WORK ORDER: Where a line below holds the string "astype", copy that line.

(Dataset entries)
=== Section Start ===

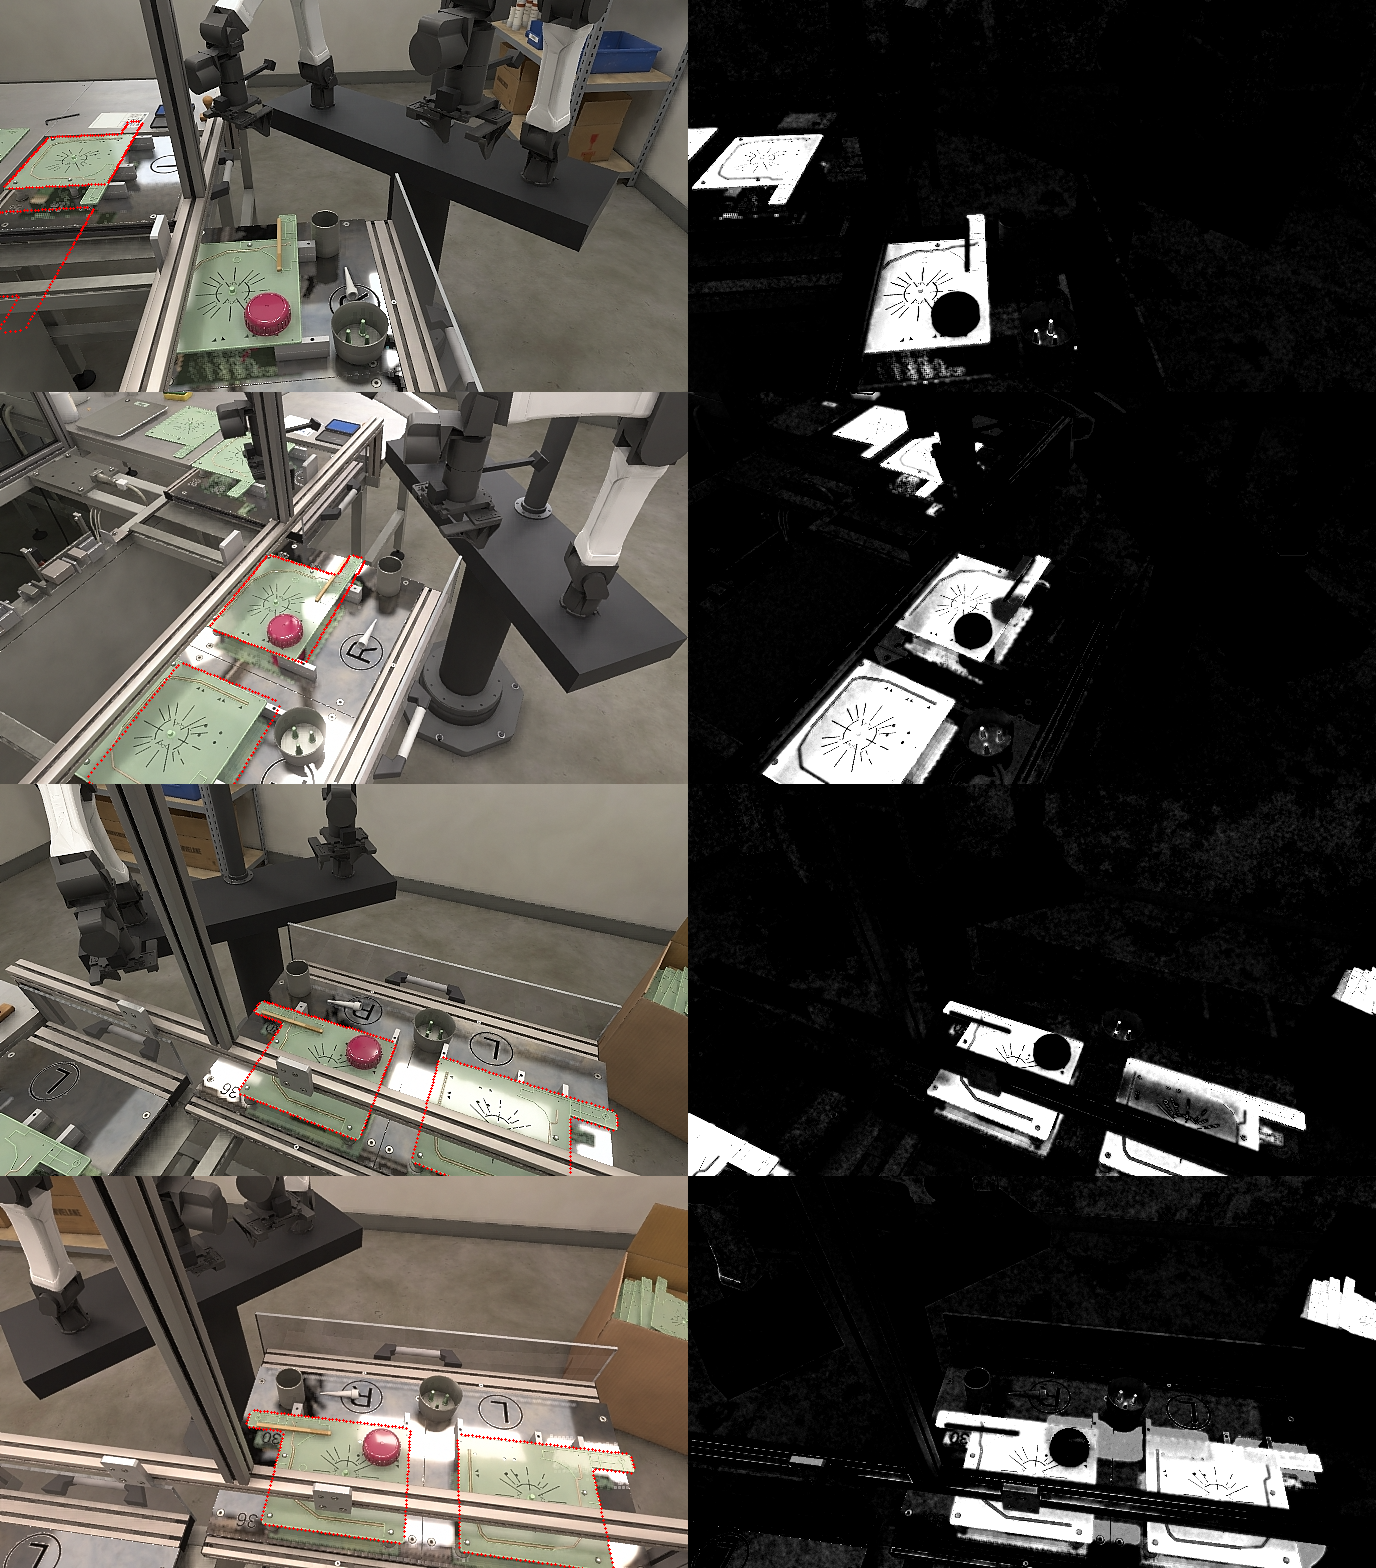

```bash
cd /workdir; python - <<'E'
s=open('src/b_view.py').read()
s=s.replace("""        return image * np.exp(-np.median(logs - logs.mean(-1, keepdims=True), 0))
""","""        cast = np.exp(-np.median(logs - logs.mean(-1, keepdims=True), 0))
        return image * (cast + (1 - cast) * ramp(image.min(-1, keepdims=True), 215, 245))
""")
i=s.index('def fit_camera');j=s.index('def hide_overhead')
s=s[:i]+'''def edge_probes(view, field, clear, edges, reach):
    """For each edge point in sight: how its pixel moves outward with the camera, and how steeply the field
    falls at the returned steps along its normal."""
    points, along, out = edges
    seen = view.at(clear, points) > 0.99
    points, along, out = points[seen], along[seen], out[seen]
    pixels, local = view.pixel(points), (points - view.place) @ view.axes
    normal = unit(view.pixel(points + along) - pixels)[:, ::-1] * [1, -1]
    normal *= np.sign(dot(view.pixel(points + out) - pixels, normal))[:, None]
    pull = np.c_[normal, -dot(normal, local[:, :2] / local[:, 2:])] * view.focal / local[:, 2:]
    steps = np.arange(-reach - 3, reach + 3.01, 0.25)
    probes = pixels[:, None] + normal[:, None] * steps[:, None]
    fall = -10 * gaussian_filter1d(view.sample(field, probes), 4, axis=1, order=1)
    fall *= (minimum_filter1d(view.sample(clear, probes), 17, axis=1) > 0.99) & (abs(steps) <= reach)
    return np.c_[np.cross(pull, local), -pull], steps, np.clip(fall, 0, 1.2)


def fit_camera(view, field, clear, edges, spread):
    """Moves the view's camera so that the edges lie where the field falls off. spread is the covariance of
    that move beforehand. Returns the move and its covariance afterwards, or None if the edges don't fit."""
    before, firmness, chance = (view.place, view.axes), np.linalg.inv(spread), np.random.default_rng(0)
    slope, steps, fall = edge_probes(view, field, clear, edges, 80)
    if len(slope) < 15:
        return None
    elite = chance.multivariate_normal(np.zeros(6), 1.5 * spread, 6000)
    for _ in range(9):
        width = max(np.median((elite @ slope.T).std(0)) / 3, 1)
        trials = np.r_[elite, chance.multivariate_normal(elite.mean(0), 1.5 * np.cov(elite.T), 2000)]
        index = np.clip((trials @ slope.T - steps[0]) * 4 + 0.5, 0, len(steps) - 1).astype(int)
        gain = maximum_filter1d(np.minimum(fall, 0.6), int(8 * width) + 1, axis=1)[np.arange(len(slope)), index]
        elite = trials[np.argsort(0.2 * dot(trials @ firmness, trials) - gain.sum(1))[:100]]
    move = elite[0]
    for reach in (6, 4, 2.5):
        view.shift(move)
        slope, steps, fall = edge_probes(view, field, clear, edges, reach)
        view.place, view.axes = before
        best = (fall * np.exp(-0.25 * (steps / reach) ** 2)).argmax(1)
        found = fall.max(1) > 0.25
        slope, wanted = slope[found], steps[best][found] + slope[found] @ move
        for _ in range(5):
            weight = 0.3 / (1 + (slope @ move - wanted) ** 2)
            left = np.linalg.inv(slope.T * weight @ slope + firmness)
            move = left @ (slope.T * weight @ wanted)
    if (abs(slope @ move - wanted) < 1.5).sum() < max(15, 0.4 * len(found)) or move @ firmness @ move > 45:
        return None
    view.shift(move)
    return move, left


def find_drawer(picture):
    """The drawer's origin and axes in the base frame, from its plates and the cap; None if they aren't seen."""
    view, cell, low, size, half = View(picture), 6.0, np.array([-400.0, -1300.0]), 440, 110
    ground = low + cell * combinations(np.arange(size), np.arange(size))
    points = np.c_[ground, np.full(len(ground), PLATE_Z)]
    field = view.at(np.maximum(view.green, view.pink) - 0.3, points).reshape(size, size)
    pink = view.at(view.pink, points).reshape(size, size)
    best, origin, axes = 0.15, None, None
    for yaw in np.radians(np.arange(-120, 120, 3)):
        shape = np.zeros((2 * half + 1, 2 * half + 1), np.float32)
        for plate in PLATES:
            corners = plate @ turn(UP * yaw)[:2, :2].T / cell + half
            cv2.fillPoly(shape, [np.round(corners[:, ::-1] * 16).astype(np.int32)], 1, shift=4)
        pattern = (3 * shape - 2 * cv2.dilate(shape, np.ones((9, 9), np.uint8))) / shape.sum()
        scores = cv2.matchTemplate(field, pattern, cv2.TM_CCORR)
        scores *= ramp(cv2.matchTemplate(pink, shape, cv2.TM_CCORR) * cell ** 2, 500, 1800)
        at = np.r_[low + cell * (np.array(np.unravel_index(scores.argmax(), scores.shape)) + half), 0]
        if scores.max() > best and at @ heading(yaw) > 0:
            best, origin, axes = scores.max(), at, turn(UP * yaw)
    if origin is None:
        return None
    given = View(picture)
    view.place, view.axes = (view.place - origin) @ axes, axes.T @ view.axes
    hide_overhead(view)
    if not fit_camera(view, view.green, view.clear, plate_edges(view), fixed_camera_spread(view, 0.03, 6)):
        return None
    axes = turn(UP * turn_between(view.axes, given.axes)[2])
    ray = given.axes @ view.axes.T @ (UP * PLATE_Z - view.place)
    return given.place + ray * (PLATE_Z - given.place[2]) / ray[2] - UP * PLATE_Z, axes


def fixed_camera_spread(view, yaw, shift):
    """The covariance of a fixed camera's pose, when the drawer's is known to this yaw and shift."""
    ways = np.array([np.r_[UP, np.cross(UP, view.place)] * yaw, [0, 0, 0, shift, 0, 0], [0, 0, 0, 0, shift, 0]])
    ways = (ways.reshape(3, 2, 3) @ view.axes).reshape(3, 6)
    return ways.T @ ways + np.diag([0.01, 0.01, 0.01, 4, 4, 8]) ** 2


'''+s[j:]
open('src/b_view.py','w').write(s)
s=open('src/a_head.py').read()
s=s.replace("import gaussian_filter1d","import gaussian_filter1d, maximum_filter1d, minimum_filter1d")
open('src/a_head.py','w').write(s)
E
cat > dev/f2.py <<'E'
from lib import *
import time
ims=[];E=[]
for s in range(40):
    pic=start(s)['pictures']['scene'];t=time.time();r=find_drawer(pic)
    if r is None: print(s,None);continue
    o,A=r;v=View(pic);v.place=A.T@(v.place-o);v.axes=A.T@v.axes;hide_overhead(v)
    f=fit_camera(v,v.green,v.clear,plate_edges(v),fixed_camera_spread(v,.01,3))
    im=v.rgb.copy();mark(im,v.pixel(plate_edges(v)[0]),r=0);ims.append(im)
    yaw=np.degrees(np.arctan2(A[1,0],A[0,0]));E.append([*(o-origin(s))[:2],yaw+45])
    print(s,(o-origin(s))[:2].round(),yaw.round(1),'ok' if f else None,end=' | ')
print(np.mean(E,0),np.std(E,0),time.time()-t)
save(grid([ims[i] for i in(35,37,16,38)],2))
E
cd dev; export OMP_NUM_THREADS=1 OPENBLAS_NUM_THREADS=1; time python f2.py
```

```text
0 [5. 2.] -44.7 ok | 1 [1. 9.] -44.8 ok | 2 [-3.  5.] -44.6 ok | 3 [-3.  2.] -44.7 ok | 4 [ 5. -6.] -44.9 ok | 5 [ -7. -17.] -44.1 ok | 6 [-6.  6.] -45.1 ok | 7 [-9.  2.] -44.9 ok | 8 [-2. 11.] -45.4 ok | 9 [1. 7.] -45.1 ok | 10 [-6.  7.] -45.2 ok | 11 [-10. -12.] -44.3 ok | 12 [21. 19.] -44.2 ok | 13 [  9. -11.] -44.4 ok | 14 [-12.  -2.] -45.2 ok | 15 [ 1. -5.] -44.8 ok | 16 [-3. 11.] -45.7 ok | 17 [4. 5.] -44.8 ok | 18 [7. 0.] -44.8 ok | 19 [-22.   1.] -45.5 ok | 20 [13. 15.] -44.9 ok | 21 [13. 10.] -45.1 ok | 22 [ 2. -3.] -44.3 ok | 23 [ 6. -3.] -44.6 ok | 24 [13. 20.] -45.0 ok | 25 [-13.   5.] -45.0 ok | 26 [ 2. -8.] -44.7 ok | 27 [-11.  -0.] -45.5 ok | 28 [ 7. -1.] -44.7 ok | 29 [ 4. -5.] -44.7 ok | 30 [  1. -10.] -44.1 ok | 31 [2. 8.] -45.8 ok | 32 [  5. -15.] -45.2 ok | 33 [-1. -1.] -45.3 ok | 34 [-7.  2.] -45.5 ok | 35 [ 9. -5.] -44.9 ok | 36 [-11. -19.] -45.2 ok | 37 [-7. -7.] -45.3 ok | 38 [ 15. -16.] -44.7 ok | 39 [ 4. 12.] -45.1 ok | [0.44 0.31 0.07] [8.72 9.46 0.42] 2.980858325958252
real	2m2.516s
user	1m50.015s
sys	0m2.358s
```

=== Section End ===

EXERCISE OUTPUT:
        index = np.clip((trials @ slope.T - steps[0]) * 4 + 0.5, 0, len(steps) - 1).astype(int)
            cv2.fillPoly(shape, [np.round(corners[:, ::-1] * 16).astype(np.int32)], 1, shift=4)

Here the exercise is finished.